Cloud Foundry Advisory Board Meeting, Jan 2018: CF MTA and BOSH Hotswap

by Roger StrukhoffJanuary 18, 2018
This call discussed SAP's MTA project—for modeling and operating composite apps on Cloud Foundry—to be incubated in the CF-Extentions program.

Cloud Foundry Days around the globe

Swarna Podila

January’s meeting featured several reports and a demo of a composite application controller. First up was Swarna Podila of the Cloud Foundry Foundation, and she reported on this year’s summits.

Submissions are closed for the North American event, to be held in Boston April 18–20, although suggestions are still being taken for a keynote speaker on the final day. The European summit will return to Basel, Switzerland, and is scheduled for October 10–11.

In addition, there come Cloud Foundry Days to be held worldwide. Dr. Max mentioned one being sponsored by IBM in San Francisco and another being sponsored by SAP in Sofia, Bulgaria.

 

SAP’s MTA project

Nikolay Valchev

Nikolay Valchev, an architect at SAP, presented the new CF MTA deploy service, focused on modeling and operating of composite applications on Cloud Foundry. Initiated by SAP, the project is based on the Multi-Target Application (MTA) model, in which Cloud Foundry apps are designed as modules and CF services as resources. CF MTA deploy service for Cloud Foundry allows for operating MTA-based apps (deploying, updating, undeploying) with a single command, while ensuring consistency of app components.

Dr. Max called this idea “disruptive” and will be working with the team to incubate it into the CF-Extensions program. Nikolay said he and the team had used the well-known Spring Music 2.0 implementation as their inspiration for MTA.

The secret to what SAP hopes will be the success of this project comes with its deployment setup, especially (but not limited to) some additional metadata.

Nikolay finished with a high-level overview of the MTA deployment, noting that the project is up to 1,000 deploys per day, with 1,500 separate MTAs and 100 “real apps,” and provided contact info for those interested in learning more.

MTA’s GitHub repo

 

Runtime PMC

Eric Malm

Pivotal’s Eric Malm reported on the route integrity work on Diego. “We’ll roll this out soon and get feedback,” he said. Eric noted that the team is expected to cut a Diego v2.0 release soon. He had previously mentioned many developments during the recent PMC meeting on January 10:

  • Progressing on new set of upgrade tests for Diego components that is less tightly coupled to Cloud Foundry components and deployment sequences.
  • Declarative healthchecks ready for experimental use on Diego cells as of v1.31.0.
  • Route-integrity ready for experimental use as of Diego v1.32.1.
  • Envoy sidecar proxies now drain TCP traffic correctly on graceful instance shutdown.
  • Diego cells detect readiness of Envoy sidecar proxies before declaring an instance healthy when declarative healthchecks are enabled.
  • Locket emits request count and duration metrics periodically.
  • Fixed an Docker app life cycle incompatibility with certain Docker registries introduced in Diego v1.29.0.

Dieu Cao

Pivotal’s Dieu Cao briefly discussed server-side manifests proposals, noting that a few things are being deprecated. She also said that within the PCM community, the Garden team was excited by “some of the Zenoss stuff the BOSH team is working on,” with a new kernel available in Zenoss.
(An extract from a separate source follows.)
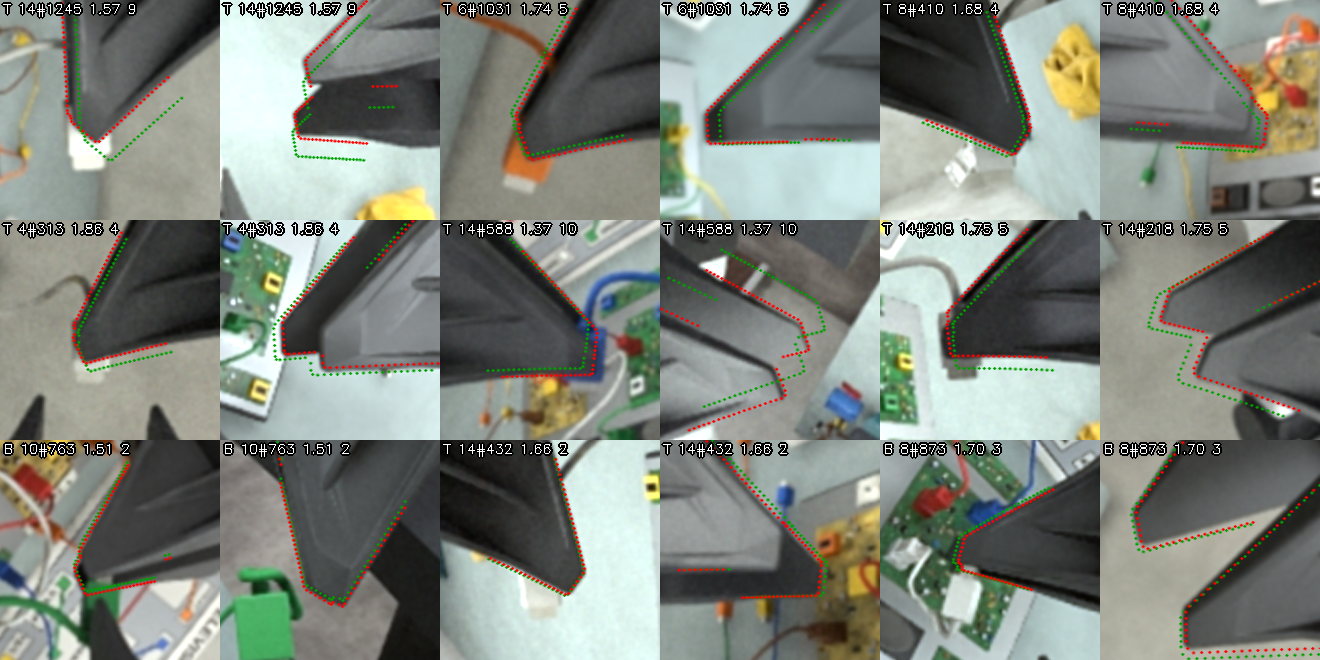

After the meeting, in a message to the cf-dev mailing lists, Dieu announced that Dies Koper, the Project Lead for the CLI team, “will be transitioning to an internal project within Fujitsu. We thank him for his time serving as the CLI Project Lead.” Dieu said she is accepting nominations to replace him through January 24.

Runtime PMC’s GitHub repo

 

BOSH

Dmitriy Kalinin

Speaking of BOSH, Pivotal Labs’ Dmitriy Kalinin talked about CF BOSH Hotswap, “which makes swapping hot and fun again,” and discussed some developments:

  • The hotswap is touching some of the internals of BOSH Director, so we are being careful and adding tests to backfill if anything is missing.
  • In addition to spining up some of the deployments, this will help to unblock some of the future changes to BOSH Director, where it will improve diffing to show what will change persistent disk, VMs, etc.
  • Eventually, hotswap will unblock granular deploy, which will allow users to be much more exact, as they won’t have to update other instances through the command line.
  • Working on making BOSH DNS production tested with pipelines based on PWS rollout.
  • Adding production data to test sweets to lock down the behavior.
  • Rolling out BOSH DNS in commercial and other places.
  • The SoftLayer team has some PRs to catch up on.
  • The AliBaba team has been preparing their CPI reveal for official support, they are very close.
  • Within the Links API, there is an API for some of the service broker integrations.
  • Trying to migrate to BOSH Process Manager (BPM) for the next BOSH release.
  • BPM running at 10% on PWS currently for Diego.
  • Xenial stemcells in progress but slated to release soon, few things investigating left.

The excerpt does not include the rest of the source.